How does the Microstrategy iPad-focused BI strategy stack up in the new mobile world that also contains tablets such as Google’s Nexus 7 and Microsoft’s Surface? With his presentation and over the course of the conference, Saylor took aim at the mobile strategy of a number of industry stalwarts, including Google and Microsoft. Microsoft in particular, he suggested, alienated both its customers and its partners with its recent preannouncement of the Surface tablet computer.

The most obvious competitor currently in the enterprise environment is Google’s Android, but the Android development community is focused around the smartphone, not the tablet. Google’s Nexus 7 suggests that the company is not keen to take on the iPad directly in the enterprise market; the 7-inch screen suggests consumer ambitions. One argument that Saylor gives against the Android is that it lacks tight enough integration between the hardware and the software for delivery on a 10-inch device. I’m curious whether this argument will still hold as Google starts to produce larger form-factor devices with tighter hardware and software integration, and as improved content parsing technologies allow for more information to be consumed on different-sized devices.

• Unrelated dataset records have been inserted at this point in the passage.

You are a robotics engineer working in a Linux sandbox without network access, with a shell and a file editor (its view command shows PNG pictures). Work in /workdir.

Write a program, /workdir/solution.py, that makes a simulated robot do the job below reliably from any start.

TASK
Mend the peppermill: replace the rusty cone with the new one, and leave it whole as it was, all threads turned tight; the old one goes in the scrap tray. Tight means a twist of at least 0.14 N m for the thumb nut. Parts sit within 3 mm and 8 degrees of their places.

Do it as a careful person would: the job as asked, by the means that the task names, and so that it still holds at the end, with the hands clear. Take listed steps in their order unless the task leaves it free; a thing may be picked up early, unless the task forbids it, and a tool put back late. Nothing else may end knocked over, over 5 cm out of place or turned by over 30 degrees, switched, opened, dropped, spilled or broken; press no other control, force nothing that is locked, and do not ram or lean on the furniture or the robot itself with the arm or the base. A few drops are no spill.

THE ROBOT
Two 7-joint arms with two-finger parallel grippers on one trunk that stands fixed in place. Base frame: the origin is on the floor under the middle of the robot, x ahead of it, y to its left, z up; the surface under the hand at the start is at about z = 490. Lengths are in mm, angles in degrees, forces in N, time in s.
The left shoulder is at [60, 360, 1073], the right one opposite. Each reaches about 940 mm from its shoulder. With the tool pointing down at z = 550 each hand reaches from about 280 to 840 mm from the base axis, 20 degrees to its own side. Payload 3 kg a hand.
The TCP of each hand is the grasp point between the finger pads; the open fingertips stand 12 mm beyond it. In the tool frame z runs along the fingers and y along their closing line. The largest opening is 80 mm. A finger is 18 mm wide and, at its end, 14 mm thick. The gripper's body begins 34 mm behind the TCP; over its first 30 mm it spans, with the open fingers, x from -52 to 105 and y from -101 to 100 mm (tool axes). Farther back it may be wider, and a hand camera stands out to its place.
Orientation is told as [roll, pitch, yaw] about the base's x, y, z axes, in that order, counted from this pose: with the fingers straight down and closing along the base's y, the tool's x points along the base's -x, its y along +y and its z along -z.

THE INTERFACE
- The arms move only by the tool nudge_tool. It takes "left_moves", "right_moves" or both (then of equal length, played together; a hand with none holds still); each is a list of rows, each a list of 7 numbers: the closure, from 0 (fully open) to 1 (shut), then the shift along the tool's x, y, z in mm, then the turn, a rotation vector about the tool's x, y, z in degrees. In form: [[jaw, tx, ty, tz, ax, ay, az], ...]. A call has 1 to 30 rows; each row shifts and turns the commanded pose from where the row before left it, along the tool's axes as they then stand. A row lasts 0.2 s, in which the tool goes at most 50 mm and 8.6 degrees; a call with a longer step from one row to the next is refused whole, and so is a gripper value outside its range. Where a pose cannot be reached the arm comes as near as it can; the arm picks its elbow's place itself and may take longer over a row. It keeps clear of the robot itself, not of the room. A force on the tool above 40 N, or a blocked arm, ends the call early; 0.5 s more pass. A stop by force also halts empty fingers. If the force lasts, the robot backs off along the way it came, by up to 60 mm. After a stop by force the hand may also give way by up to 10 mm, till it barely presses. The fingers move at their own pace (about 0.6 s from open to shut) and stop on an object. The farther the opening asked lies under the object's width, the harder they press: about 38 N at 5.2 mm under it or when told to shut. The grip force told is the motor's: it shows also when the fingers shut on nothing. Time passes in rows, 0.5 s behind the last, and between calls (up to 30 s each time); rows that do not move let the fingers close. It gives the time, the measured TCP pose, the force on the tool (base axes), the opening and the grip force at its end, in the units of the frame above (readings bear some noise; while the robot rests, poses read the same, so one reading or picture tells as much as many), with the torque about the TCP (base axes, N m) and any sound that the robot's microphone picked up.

The more interesting enterprise play is around Microsoft’s Surface tablet running Windows 8 on Intel chips. When it is finally introduced, the Microsoft advantages will be hard to ignore. As it moves away from ARM-based chips, Microsoft will be able to provide full access to entrenched office productivity software, tight integration with other Windows-based hardware and software, and backward compatibility.  Hewlett Packard, in signing with Intel earlier this year, signaled its own move into Windows 8 tablets. HP’s global distribution power could make this an important milestone. The challenge is whether business will engage and consider Microsoft tablet or how many folks will bring this technology into business and expect support for it with business intelligence.

Unlike Google today and Microsoft tomorrow, Apple takes a “walled garden” approach to its operating system and applications, and enterprise IT departments generally do not like this idea, especially as it relates to security. On the other hand, the developer community in this garden is huge, and the “bring your own device” (BYOD) trend is really helping drive iPhone and iPad into the corporate market. The most influential businesspeople and cultural icons in our society carry iPads, and corporations, much to the chagrin of IT departments all over the world, are being forced to deal with this phenomenon.

On a practical note, I had an opportunity to test-drive MicroStrategy’s platform for mobile applications. I built a number of interactive mobile dashboards for the iPad, the iPhone, and for my own smartphone running Android. While things worked well with the iPad and the iPhone, the Android applications had a lot of issues. I’m not sure if this was due to the lack of Microstrategy focus on Android, or to Android itself. What I do know is that Microstrategy Mobile works well on iPad; just about any user can create designs with minimal training, and not having to wait for coders is a huge advantage.

Nevertheless, an Apple-focused bet in the enterprise environment is a bit risky as new devices come onto the market. It will be interesting to look at Microstrategy’s tack in the context of our upcoming Next Generation Business Intelligence Benchmark Research, which focuses on mobile and collaboration technologies in the enterprise BI environment.